Ils seront effectués auprès de quelque 35.000 personnes dans de multiples pays, dont les Etats-Unis.

Le groupe table toujours sur une approbation de son candidat vaccin au quatrième trimestre de cette année, sous réserve de résultats positifs de cette dernière étude et des évaluations réglementaires. Cela signifie que, dans le meilleur des cas, le vaccin de Sanofi sera lancé près d'un an après les premiers vaccins distribués dans le monde occidental contre le coronavirus

Ce projet de vaccin fonctionne sur la base d'une protéine recombinante contrairement aux vaccins proposés par Moderna et Pfizer qui s'appuient sur l'ARN messager. Mais son développement a pris plusieurs mois de retard par rapport au calendrier prévu.

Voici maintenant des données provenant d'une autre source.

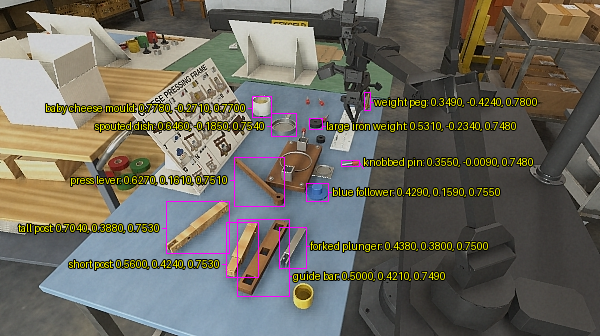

Sur BFMTV, Olivier Bogillot, le président France du laboratoire déclarait: "Sanofi est le seul laboratoire qui a deux candidats vaccins en développement avec notre propre recherche interne, rappelle Olivier Bogillot. On n'est pas passé par une biotech on travaille vraiment avec nos propres chercheurs (NDLR. le vaccin à ARN messager est devéloppé en partenariat avec la biotech Translate Bio). La science c'est une leçon d'humilité: vous vous lancez, d'autres arrivent plus vite, je les félicite, mais on aura un vaccin français."